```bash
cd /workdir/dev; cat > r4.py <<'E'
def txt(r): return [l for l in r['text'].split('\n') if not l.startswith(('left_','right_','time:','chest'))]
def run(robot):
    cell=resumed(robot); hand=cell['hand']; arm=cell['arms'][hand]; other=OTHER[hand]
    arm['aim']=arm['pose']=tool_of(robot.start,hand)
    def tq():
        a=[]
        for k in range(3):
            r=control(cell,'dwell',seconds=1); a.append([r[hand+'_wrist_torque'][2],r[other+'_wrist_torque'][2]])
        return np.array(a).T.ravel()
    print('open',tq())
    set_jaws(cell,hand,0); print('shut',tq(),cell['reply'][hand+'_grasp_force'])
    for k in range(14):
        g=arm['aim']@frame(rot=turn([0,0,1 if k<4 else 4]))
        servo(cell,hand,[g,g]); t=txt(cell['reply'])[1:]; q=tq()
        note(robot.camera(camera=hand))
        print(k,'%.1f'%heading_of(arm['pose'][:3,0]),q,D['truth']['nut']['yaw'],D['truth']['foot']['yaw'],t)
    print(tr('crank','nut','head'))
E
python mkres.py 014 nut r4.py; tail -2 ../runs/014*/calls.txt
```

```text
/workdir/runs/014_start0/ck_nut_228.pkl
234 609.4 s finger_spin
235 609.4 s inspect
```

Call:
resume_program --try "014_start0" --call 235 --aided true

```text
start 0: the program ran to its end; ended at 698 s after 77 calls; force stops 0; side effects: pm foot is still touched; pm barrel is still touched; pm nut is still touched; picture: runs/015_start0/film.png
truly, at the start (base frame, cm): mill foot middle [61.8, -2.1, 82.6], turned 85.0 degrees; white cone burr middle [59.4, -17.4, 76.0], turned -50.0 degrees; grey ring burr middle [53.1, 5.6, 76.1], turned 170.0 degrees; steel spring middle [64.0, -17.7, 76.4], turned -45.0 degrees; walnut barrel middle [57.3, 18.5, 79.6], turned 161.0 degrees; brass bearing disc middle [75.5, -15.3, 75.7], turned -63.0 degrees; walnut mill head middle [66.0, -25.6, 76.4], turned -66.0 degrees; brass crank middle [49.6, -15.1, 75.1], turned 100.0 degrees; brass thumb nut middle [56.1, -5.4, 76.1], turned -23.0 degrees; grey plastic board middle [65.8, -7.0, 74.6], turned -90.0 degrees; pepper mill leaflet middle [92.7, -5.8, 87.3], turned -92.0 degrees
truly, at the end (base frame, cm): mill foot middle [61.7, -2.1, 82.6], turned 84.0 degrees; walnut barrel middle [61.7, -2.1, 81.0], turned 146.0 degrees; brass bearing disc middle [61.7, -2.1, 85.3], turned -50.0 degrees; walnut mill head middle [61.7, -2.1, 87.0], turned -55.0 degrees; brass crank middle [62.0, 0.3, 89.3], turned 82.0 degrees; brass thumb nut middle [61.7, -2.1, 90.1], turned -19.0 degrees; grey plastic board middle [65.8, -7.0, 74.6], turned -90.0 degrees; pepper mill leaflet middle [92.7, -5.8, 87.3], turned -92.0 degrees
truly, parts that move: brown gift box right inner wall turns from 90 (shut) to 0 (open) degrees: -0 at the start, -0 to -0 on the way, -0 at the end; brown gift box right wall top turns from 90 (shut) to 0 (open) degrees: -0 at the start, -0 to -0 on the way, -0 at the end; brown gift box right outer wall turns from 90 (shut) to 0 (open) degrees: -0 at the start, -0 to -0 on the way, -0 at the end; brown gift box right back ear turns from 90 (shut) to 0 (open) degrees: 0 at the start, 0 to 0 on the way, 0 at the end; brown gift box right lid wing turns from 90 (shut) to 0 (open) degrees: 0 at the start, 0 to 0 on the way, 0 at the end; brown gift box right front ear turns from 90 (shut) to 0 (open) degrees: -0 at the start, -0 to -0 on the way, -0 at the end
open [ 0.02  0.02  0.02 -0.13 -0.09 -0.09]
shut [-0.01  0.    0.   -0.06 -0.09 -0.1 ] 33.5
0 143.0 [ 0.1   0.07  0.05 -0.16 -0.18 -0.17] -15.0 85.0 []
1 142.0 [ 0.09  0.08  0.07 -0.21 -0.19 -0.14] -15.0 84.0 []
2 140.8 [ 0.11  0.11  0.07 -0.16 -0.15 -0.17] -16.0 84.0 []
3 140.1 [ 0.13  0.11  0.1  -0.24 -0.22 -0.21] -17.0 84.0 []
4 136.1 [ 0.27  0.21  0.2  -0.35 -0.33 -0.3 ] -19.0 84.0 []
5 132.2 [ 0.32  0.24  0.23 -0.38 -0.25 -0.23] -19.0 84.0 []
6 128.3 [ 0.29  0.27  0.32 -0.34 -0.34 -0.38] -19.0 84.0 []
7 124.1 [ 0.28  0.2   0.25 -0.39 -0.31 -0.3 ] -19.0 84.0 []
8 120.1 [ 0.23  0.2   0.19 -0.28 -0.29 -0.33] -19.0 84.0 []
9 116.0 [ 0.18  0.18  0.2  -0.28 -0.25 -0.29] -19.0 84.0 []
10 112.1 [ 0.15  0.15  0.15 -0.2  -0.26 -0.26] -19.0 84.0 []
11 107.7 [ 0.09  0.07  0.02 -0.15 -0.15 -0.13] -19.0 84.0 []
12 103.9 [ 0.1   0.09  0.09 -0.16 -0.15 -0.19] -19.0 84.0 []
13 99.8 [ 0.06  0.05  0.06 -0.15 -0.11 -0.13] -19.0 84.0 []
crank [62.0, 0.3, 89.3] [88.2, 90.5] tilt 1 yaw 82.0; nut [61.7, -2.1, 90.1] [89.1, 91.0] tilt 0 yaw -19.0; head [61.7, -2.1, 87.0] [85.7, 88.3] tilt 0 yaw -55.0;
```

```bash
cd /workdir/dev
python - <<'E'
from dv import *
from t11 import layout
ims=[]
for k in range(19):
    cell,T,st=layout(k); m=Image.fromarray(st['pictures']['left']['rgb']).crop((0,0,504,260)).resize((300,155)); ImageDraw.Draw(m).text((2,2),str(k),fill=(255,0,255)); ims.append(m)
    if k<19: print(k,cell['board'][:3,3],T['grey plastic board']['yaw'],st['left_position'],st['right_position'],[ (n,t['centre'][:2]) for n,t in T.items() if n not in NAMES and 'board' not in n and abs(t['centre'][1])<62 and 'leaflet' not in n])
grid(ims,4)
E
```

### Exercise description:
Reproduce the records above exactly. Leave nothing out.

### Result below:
```bash
cd /workdir/dev; cat > r4.py <<'E'
def txt(r): return [l for l in r['text'].split('\n') if not l.startswith(('left_','right_','time:','chest'))]
def run(robot):
    cell=resumed(robot); hand=cell['hand']; arm=cell['arms'][hand]; other=OTHER[hand]
    arm['aim']=arm['pose']=tool_of(robot.start,hand)
    def tq():
        a=[]
        for k in range(3):
            r=control(cell,'dwell',seconds=1); a.append([r[hand+'_wrist_torque'][2],r[other+'_wrist_torque'][2]])
        return np.array(a).T.ravel()
    print('open',tq())
    set_jaws(cell,hand,0); print('shut',tq(),cell['reply'][hand+'_grasp_force'])
    for k in range(14):
        g=arm['aim']@frame(rot=turn([0,0,1 if k<4 else 4]))
        servo(cell,hand,[g,g]); t=txt(cell['reply'])[1:]; q=tq()
        note(robot.camera(camera=hand))
        print(k,'%.1f'%heading_of(arm['pose'][:3,0]),q,D['truth']['nut']['yaw'],D['truth']['foot']['yaw'],t)
    print(tr('crank','nut','head'))
E
python mkres.py 014 nut r4.py; tail -2 ../runs/014*/calls.txt
```

```text
/workdir/runs/014_start0/ck_nut_228.pkl
234 609.4 s finger_spin
235 609.4 s inspect
```

Call:
resume_program --try "014_start0" --call 235 --aided true

```text
start 0: the program ran to its end; ended at 698 s after 77 calls; force stops 0; side effects: pm foot is still touched; pm barrel is still touched; pm nut is still touched; picture: runs/015_start0/film.png
truly, at the start (base frame, cm): mill foot middle [61.8, -2.1, 82.6], turned 85.0 degrees; white cone burr middle [59.4, -17.4, 76.0], turned -50.0 degrees; grey ring burr middle [53.1, 5.6, 76.1], turned 170.0 degrees; steel spring middle [64.0, -17.7, 76.4], turned -45.0 degrees; walnut barrel middle [57.3, 18.5, 79.6], turned 161.0 degrees; brass bearing disc middle [75.5, -15.3, 75.7], turned -63.0 degrees; walnut mill head middle [66.0, -25.6, 76.4], turned -66.0 degrees; brass crank middle [49.6, -15.1, 75.1], turned 100.0 degrees; brass thumb nut middle [56.1, -5.4, 76.1], turned -23.0 degrees; grey plastic board middle [65.8, -7.0, 74.6], turned -90.0 degrees; pepper mill leaflet middle [92.7, -5.8, 87.3], turned -92.0 degrees
truly, at the end (base frame, cm): mill foot middle [61.7, -2.1, 82.6], turned 84.0 degrees; walnut barrel middle [61.7, -2.1, 81.0], turned 146.0 degrees; brass bearing disc middle [61.7, -2.1, 85.3], turned -50.0 degrees; walnut mill head middle [61.7, -2.1, 87.0], turned -55.0 degrees; brass crank middle [62.0, 0.3, 89.3], turned 82.0 degrees; brass thumb nut middle [61.7, -2.1, 90.1], turned -19.0 degrees; grey plastic board middle [65.8, -7.0, 74.6], turned -90.0 degrees; pepper mill leaflet middle [92.7, -5.8, 87.3], turned -92.0 degrees
truly, parts that move: brown gift box right inner wall turns from 90 (shut) to 0 (open) degrees: -0 at the start, -0 to -0 on the way, -0 at the end; brown gift box right wall top turns from 90 (shut) to 0 (open) degrees: -0 at the start, -0 to -0 on the way, -0 at the end; brown gift box right outer wall turns from 90 (shut) to 0 (open) degrees: -0 at the start, -0 to -0 on the way, -0 at the end; brown gift box right back ear turns from 90 (shut) to 0 (open) degrees: 0 at the start, 0 to 0 on the way, 0 at the end; brown gift box right lid wing turns from 90 (shut) to 0 (open) degrees: 0 at the start, 0 to 0 on the way, 0 at the end; brown gift box right front ear turns from 90 (shut) to 0 (open) degrees: -0 at the start, -0 to -0 on the way, -0 at the end
open [ 0.02  0.02  0.02 -0.13 -0.09 -0.09]
shut [-0.01  0.    0.   -0.06 -0.09 -0.1 ] 33.5
0 143.0 [ 0.1   0.07  0.05 -0.16 -0.18 -0.17] -15.0 85.0 []
1 142.0 [ 0.09  0.08  0.07 -0.21 -0.19 -0.14] -15.0 84.0 []
2 140.8 [ 0.11  0.11  0.07 -0.16 -0.15 -0.17] -16.0 84.0 []
3 140.1 [ 0.13  0.11  0.1  -0.24 -0.22 -0.21] -17.0 84.0 []
4 136.1 [ 0.27  0.21  0.2  -0.35 -0.33 -0.3 ] -19.0 84.0 []
5 132.2 [ 0.32  0.24  0.23 -0.38 -0.25 -0.23] -19.0 84.0 []
6 128.3 [ 0.29  0.27  0.32 -0.34 -0.34 -0.38] -19.0 84.0 []
7 124.1 [ 0.28  0.2   0.25 -0.39 -0.31 -0.3 ] -19.0 84.0 []
8 120.1 [ 0.23  0.2   0.19 -0.28 -0.29 -0.33] -19.0 84.0 []
9 116.0 [ 0.18  0.18  0.2  -0.28 -0.25 -0.29] -19.0 84.0 []
10 112.1 [ 0.15  0.15  0.15 -0.2  -0.26 -0.26] -19.0 84.0 []
11 107.7 [ 0.09  0.07  0.02 -0.15 -0.15 -0.13] -19.0 84.0 []
12 103.9 [ 0.1   0.09  0.09 -0.16 -0.15 -0.19] -19.0 84.0 []
13 99.8 [ 0.06  0.05  0.06 -0.15 -0.11 -0.13] -19.0 84.0 []
crank [62.0, 0.3, 89.3] [88.2, 90.5] tilt 1 yaw 82.0; nut [61.7, -2.1, 90.1] [89.1, 91.0] tilt 0 yaw -19.0; head [61.7, -2.1, 87.0] [85.7, 88.3] tilt 0 yaw -55.0;
```

```bash
cd /workdir/dev
python - <<'E'
from dv import *
from t11 import layout
ims=[]
for k in range(19):
    cell,T,st=layout(k); m=Image.fromarray(st['pictures']['left']['rgb']).crop((0,0,504,260)).resize((300,155)); ImageDraw.Draw(m).text((2,2),str(k),fill=(255,0,255)); ims.append(m)
    if k<19: print(k,cell['board'][:3,3],T['grey plastic board']['yaw'],st['left_position'],st['right_position'],[ (n,t['centre'][:2]) for n,t in T.items() if n not in NAMES and 'board' not in n and abs(t['centre'][1])<62 and 'leaflet' not in n])
grid(ims,4)
E
```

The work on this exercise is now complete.